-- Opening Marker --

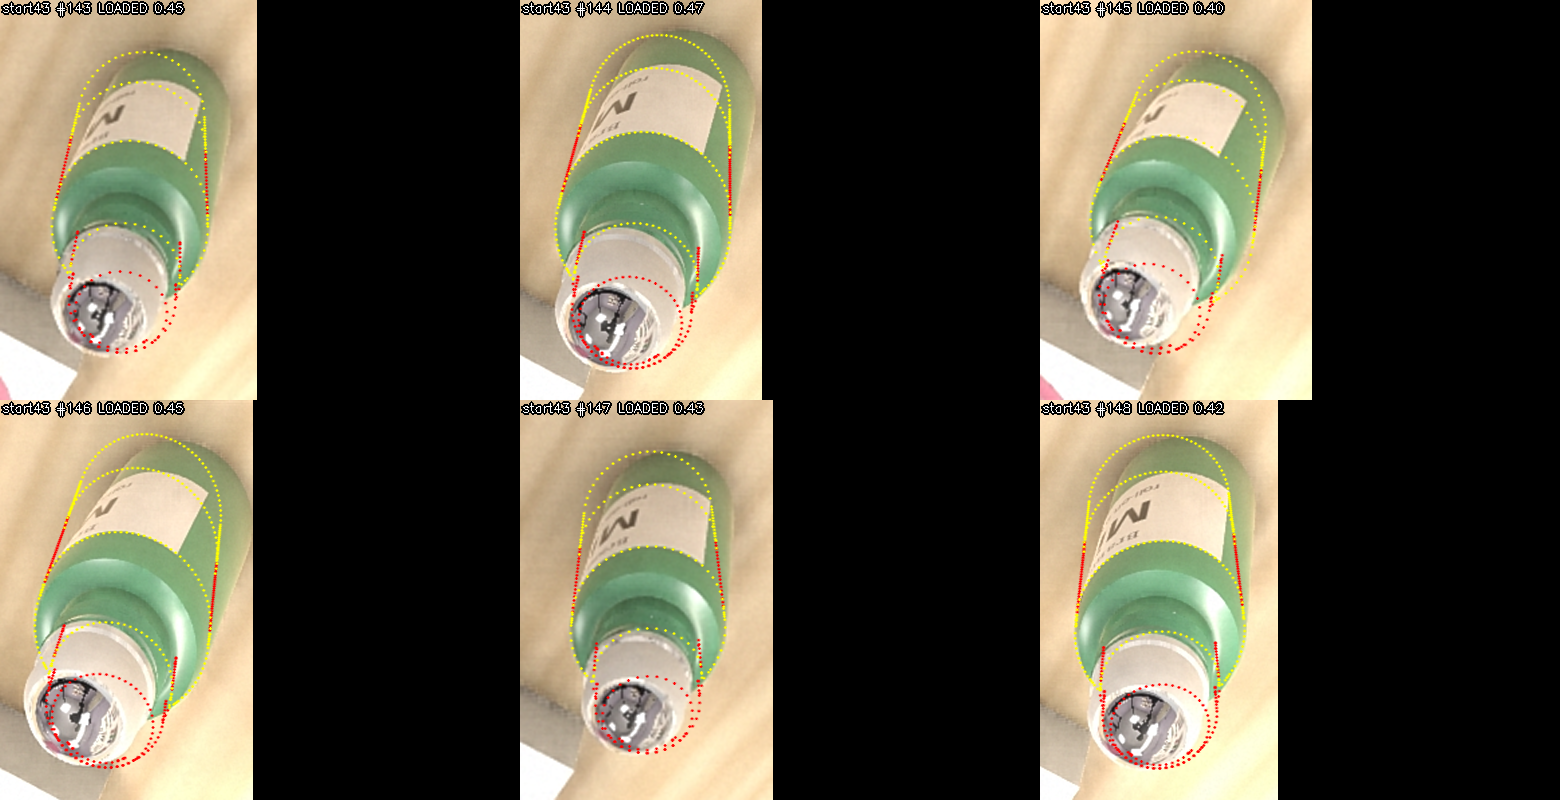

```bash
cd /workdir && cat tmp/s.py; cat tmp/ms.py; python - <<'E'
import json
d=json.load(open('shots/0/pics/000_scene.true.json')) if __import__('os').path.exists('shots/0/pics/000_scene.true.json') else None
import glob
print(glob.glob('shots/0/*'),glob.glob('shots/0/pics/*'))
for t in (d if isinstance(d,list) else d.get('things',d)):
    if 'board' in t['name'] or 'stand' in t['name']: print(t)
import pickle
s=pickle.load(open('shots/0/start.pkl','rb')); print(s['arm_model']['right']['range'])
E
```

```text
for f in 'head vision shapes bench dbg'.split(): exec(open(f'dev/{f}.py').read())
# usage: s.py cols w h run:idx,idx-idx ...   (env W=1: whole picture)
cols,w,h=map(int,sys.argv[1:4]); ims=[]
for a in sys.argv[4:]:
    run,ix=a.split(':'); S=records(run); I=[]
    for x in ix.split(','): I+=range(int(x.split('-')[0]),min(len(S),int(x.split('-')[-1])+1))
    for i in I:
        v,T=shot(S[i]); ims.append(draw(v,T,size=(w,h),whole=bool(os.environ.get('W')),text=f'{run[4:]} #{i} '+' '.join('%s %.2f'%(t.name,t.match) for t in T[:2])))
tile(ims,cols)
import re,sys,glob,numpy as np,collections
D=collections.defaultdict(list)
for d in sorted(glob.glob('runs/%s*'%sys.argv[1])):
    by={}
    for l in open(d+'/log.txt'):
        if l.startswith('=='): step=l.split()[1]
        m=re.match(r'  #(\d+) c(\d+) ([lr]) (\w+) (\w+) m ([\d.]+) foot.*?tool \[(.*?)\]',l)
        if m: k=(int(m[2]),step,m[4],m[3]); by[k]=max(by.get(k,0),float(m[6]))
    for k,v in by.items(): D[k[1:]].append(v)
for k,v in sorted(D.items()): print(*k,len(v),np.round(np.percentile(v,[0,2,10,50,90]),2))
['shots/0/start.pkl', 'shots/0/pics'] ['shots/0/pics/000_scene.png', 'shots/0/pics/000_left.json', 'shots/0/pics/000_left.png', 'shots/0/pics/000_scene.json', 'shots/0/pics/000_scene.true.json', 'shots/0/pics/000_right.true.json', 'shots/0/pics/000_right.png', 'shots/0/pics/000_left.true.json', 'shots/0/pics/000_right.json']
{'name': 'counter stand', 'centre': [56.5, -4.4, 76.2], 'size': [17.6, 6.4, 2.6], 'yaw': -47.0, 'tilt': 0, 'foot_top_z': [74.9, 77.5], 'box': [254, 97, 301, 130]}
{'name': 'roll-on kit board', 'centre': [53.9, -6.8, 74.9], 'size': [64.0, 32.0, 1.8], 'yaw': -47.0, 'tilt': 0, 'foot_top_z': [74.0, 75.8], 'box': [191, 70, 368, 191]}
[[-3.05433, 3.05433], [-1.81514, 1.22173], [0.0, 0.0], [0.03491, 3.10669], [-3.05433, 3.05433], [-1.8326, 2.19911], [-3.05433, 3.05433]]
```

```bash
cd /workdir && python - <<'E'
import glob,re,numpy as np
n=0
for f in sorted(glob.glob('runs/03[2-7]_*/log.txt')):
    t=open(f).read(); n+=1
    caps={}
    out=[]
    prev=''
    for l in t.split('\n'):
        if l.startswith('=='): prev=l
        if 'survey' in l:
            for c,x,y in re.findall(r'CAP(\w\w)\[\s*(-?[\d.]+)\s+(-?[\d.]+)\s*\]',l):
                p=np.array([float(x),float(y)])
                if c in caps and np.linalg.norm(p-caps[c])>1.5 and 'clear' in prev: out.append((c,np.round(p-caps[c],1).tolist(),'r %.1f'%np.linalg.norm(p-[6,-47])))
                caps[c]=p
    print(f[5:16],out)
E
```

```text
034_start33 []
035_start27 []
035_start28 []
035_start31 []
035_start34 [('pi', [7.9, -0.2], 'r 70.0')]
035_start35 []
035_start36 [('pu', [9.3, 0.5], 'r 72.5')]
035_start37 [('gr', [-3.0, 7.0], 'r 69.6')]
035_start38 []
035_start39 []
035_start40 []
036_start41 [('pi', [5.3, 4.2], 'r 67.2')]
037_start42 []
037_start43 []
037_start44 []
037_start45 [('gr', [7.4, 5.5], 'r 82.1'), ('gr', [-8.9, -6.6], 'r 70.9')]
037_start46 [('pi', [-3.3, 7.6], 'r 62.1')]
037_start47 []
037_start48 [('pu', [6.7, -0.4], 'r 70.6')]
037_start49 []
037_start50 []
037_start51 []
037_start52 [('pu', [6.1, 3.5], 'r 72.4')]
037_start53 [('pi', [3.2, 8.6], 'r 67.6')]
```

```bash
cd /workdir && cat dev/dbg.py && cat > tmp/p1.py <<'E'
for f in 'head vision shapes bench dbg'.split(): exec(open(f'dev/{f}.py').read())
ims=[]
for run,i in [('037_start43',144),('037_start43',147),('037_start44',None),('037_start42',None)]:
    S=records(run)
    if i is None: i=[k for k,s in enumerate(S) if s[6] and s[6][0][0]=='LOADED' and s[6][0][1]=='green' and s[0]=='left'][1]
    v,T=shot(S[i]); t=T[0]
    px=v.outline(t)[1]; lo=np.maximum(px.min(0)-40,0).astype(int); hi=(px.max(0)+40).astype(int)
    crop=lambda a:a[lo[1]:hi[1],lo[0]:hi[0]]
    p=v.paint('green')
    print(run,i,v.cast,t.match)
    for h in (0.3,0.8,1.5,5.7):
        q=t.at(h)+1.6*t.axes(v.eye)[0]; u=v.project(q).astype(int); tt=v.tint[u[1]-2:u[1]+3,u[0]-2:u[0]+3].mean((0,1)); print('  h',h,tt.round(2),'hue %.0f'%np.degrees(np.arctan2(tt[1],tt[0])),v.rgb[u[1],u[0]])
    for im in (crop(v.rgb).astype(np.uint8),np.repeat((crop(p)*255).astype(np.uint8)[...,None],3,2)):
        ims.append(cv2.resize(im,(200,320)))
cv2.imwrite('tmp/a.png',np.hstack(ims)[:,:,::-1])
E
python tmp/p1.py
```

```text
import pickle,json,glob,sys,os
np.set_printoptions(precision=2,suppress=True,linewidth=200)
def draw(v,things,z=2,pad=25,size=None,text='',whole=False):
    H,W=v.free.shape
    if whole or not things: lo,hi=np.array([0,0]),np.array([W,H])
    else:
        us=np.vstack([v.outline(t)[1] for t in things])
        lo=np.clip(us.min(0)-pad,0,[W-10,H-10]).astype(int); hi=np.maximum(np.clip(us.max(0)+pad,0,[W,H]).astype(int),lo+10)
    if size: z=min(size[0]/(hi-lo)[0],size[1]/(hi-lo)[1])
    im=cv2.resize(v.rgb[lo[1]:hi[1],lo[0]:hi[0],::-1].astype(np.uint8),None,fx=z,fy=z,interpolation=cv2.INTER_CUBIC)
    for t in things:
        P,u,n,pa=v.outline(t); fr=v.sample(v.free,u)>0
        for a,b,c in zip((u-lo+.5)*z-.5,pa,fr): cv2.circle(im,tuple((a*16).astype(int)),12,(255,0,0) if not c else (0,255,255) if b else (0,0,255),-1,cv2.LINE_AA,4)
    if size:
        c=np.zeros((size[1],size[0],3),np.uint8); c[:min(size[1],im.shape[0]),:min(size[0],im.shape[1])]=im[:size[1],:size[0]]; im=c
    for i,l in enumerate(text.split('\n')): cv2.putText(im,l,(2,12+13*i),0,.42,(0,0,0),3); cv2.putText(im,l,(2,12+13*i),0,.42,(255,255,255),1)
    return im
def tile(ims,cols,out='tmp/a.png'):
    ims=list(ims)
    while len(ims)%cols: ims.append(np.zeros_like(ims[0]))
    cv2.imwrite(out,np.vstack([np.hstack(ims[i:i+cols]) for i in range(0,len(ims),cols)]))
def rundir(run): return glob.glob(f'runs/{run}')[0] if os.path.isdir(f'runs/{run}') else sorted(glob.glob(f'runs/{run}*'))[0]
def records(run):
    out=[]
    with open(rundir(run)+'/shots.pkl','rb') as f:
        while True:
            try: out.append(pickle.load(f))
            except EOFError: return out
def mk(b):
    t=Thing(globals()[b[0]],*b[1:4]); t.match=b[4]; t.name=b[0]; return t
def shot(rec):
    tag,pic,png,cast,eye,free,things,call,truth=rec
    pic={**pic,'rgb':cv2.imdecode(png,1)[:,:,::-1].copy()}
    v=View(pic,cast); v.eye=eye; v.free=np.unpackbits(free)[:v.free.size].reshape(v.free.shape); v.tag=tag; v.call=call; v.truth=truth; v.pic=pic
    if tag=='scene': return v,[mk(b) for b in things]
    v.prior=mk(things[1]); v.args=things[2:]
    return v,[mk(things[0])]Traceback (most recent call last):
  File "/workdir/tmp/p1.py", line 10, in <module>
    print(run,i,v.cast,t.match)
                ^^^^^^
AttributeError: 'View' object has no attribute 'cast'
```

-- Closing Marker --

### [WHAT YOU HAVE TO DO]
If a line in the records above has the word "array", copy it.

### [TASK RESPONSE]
                p=np.array([float(x),float(y)])
    if whole or not things: lo,hi=np.array([0,0]),np.array([W,H])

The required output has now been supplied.